When damaged DNA duplicates before the damage is repaired, a double-strand break can arise.

In a healthy cell, this more severe damage can be repaired with the help of homologous recombination.

BRCA1 protein binds the loose ends of the DNA and starts to unravel the DNA strands.

Using the undamaged DNA strand as a template, the damage is then repaired.

Finally, the two strands are separated, leaving both DNA strands error-free. In patients with hereditary breast cancer, the BRCA1 mechanism does not work.

When a double-strand break arises in the cells of these patients, the DNA cannot be repaired.

The persisting damage can cause cells to die, but it can also transform a cell into a cancer cell.

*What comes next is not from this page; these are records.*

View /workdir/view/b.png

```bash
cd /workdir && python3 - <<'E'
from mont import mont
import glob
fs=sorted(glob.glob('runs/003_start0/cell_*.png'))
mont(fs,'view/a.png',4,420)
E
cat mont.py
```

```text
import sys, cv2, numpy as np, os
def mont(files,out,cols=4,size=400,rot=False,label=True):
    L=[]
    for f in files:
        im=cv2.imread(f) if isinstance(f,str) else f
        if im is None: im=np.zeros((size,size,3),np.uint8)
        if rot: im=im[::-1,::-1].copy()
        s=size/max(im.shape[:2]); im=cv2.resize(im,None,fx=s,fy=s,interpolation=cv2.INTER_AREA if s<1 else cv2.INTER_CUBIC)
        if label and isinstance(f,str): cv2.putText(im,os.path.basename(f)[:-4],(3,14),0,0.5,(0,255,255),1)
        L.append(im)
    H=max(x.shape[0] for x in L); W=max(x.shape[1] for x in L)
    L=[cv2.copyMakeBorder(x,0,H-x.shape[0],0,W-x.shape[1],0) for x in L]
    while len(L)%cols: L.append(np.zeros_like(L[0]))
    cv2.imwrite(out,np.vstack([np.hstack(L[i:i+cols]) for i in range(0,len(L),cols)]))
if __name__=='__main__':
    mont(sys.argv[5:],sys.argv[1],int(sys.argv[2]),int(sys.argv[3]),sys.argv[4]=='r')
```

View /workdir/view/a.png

This cancer cell is the start of a tumour in which all cells have the same defect. In this patient-specific treatment, an inhibitor of PARP is being used.

The inhibitor reaches the tumour via the bloodstream and inactivates the PARP proteins.

When a single-strand break arises in the DNA of the tumour cell, it can no longer be repaired.

The persisting single-strand break can transform into a double-strand break.

Because of the hereditary defect in the tumour cells, the BRCA1 protein cannot repair this damage, causing the tumour cells to die. In the surrounding healthy cells, the repair mechanism of single-strand breaks is also inactivated by the PARP inhibitor.

These cells, however, still have active BRCA1 proteins, which repair the double-strand breaks and allow the cells to survive.

As soon as the PARP inhibitor is removed after treatment, the repair of single-strand breaks is reactivated.

By that time, all tumour cells have already been killed. Towards a new treatment for breast cancer.